According to the U.S. Department of Energy’s (DOE) Alexander Karsner, assistant secretary for Energy Efficiency and Renewable Energy, this ‘new milestone in sunlight-to-electricity performance’ was achieved with the help of DOE funding (via NREL's High Performance Photovoltaics program). Kasner added that the breakthrough could lead to systems with an installation cost of only $3 per watt, producing electricity at a cost of 8-10 cents per kilowatt/hour.

The majority of solar cell modules available today do not concentrate sunlight, and so only achieve an efficiency of around 18%. But using an optical concentrator, sunlight intensity can be increased. Spectrolab’s new solar cell is ‘multi-junction’, allowing it to capture more of the solar spectrum. In a multi-junction cell, individual cells are made of layers. Each layer captures part of the sunlight passing through the cell, so that the cell receives more energy from the sun’s light.

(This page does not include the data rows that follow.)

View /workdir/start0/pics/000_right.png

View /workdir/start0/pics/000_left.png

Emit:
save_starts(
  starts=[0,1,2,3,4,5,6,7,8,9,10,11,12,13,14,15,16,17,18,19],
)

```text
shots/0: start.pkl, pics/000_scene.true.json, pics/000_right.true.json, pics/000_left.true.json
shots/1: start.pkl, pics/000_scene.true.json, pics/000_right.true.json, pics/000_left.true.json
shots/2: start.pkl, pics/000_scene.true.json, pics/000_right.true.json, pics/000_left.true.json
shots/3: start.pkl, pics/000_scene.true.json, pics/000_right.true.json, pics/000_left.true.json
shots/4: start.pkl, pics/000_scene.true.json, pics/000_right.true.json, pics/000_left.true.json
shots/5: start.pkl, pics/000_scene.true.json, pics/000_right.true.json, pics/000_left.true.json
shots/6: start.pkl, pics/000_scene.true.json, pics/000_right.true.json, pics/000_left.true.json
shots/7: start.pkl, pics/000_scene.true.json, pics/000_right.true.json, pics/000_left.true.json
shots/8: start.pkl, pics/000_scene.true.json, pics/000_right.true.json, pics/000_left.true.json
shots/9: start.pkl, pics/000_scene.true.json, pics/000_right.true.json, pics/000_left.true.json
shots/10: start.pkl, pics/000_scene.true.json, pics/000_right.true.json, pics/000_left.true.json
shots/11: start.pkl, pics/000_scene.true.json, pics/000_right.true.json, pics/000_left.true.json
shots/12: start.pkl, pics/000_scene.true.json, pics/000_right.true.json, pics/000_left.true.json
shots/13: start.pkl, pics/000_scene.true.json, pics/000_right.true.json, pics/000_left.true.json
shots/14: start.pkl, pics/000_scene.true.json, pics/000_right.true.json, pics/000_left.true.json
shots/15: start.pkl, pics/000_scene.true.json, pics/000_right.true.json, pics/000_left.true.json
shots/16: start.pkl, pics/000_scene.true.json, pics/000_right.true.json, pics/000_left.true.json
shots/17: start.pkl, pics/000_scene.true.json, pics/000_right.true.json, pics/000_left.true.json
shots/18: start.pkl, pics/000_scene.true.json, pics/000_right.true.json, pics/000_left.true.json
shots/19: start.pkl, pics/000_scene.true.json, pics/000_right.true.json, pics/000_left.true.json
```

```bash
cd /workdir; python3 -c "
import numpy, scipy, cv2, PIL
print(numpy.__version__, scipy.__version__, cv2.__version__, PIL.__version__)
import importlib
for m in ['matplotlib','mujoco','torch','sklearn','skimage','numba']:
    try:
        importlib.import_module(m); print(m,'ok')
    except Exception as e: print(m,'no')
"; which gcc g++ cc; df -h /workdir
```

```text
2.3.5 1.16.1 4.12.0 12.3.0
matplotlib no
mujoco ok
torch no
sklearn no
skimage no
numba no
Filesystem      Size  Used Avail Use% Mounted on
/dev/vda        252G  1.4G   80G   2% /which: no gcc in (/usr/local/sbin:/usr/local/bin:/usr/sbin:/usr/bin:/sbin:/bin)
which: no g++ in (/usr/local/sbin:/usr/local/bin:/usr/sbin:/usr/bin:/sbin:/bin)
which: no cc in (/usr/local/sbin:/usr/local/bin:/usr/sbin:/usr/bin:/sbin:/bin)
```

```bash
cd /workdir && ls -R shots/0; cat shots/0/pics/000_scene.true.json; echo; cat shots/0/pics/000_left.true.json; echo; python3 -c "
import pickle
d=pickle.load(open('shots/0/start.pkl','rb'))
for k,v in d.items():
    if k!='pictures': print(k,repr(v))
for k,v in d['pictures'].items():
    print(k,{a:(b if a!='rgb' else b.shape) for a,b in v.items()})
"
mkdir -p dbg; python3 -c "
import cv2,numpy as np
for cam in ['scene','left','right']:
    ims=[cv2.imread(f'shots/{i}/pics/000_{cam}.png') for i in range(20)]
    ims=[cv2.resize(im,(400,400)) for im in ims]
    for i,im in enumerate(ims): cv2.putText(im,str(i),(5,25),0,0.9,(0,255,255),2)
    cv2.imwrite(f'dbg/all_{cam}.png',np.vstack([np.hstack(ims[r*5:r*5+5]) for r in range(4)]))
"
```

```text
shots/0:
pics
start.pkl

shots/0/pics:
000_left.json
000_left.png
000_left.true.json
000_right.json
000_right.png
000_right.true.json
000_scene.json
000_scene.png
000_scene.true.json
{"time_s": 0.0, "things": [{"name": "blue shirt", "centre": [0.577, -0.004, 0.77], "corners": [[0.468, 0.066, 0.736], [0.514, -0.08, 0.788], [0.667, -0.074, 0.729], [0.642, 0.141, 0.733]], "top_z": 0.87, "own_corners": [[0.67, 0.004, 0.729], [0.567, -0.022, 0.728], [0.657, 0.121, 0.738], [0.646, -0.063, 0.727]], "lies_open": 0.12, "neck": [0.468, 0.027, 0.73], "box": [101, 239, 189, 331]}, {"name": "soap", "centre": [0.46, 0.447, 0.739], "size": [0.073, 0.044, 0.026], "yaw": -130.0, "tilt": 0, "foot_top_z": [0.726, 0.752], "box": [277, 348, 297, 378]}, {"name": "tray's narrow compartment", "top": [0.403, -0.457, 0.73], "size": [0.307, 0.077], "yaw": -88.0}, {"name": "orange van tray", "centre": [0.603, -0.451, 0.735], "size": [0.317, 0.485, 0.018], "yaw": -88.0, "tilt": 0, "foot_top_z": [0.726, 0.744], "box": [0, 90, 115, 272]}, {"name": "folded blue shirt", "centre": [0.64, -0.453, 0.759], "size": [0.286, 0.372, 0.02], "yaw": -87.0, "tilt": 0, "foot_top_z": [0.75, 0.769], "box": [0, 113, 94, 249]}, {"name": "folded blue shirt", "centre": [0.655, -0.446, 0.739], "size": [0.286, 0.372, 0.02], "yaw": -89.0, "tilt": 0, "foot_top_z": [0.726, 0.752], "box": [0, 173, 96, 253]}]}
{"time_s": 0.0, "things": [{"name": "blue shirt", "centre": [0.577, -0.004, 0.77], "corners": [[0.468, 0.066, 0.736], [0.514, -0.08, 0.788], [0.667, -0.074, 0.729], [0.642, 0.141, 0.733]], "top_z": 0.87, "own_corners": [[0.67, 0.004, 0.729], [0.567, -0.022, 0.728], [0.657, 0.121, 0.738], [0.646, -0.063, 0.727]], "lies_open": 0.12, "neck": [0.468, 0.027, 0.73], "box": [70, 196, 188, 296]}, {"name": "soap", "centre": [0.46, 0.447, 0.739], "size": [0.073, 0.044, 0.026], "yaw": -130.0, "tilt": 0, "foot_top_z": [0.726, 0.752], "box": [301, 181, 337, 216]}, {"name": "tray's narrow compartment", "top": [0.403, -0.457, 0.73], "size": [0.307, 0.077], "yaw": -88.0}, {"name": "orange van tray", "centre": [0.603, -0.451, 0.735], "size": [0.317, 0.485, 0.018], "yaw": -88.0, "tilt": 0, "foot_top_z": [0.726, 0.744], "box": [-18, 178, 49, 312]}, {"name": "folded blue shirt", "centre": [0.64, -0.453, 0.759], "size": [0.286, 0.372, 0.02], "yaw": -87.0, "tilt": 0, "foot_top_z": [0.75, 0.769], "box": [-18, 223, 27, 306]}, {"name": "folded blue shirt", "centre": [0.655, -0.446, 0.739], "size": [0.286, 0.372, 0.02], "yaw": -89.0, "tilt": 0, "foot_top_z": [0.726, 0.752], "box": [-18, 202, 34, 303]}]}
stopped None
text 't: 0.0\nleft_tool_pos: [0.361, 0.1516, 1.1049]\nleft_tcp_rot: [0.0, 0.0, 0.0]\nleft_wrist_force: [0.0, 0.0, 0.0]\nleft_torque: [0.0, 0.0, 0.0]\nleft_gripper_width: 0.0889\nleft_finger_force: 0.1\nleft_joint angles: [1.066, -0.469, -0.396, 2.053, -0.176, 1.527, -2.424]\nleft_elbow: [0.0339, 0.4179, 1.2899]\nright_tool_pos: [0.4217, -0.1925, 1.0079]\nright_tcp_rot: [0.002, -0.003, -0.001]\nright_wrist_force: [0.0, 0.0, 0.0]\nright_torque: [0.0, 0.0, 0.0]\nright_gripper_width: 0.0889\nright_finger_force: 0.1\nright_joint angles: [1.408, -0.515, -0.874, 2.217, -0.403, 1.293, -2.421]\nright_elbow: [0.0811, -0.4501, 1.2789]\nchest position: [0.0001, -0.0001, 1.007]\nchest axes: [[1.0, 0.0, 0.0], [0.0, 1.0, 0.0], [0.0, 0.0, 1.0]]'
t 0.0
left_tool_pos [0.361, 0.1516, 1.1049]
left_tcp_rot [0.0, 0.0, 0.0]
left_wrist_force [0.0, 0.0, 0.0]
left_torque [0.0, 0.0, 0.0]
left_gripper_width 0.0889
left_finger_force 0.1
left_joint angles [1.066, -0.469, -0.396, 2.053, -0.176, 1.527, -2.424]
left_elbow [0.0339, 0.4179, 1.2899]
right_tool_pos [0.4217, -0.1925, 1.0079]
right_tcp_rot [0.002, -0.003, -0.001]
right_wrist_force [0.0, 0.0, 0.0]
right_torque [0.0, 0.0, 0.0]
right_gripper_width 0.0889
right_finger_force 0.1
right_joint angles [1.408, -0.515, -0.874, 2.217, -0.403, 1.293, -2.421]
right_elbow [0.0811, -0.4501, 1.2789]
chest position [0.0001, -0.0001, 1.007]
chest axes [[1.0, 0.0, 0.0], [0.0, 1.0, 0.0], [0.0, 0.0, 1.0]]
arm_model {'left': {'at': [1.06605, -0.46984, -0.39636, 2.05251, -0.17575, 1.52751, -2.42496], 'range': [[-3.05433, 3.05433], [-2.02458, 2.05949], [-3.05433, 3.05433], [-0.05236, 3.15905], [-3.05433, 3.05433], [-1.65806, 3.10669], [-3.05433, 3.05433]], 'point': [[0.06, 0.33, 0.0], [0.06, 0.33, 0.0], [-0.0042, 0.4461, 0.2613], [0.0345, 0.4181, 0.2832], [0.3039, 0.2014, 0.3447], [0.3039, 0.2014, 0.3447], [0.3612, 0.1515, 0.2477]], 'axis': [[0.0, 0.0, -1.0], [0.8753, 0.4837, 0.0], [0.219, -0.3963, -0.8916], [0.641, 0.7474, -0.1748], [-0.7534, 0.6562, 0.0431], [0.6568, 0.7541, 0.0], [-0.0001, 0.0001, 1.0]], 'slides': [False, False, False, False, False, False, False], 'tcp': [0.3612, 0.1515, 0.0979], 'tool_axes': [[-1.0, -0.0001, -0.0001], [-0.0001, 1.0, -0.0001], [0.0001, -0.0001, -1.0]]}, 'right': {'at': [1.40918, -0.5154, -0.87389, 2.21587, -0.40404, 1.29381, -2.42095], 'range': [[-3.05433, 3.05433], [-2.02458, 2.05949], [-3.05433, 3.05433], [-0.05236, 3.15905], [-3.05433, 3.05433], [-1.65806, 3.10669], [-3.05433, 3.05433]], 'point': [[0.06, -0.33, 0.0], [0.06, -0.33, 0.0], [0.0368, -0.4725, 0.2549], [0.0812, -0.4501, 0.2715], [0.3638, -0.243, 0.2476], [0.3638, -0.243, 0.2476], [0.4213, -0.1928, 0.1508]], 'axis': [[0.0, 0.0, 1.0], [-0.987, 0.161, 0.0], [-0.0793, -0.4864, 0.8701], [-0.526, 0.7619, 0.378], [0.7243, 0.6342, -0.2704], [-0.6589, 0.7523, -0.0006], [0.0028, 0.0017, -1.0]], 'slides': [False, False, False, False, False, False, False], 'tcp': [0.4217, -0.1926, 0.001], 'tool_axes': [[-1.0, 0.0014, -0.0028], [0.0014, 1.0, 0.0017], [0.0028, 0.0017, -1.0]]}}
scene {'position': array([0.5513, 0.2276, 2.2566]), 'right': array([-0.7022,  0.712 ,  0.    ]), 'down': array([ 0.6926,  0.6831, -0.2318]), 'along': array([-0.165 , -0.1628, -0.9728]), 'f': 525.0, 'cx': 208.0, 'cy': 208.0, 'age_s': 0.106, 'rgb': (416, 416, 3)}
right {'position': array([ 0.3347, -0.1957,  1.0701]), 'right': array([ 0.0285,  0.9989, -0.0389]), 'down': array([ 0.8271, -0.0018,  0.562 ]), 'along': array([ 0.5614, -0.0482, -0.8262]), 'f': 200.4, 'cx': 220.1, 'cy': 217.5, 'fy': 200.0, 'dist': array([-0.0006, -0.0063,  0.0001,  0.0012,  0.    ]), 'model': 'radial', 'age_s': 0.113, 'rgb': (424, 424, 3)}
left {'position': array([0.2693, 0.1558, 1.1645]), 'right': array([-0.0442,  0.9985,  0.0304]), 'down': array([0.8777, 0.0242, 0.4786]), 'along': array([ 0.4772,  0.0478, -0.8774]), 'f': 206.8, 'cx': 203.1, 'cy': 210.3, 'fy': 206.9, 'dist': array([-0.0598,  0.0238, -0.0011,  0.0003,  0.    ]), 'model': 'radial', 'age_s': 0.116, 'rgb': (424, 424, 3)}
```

Multi-junction cells offer an advantage over silicon cells in concentrator systems because fewer solar cells are needed to achieve the same power output.

The DOE has been working on multi-junction gallium arsenide-based solar cell devices since the early 1980s. By 1994, the DOE’s NREL had demonstrated a 30% efficient multi-junction cell. These cells attracted interest from the space industry, and today most satellites utilize them.

"These results are particularly encouraging since they were achieved using a new class of metamorphic semiconductor materials, allowing much greater freedom in multi-junction cell design for optimal conversion of the solar spectrum," said Dr Richard R. King, principal investigator of the high efficiency solar cell research and development effort. "The excellent performance of these materials hints at still higher efficiency in future solar cells."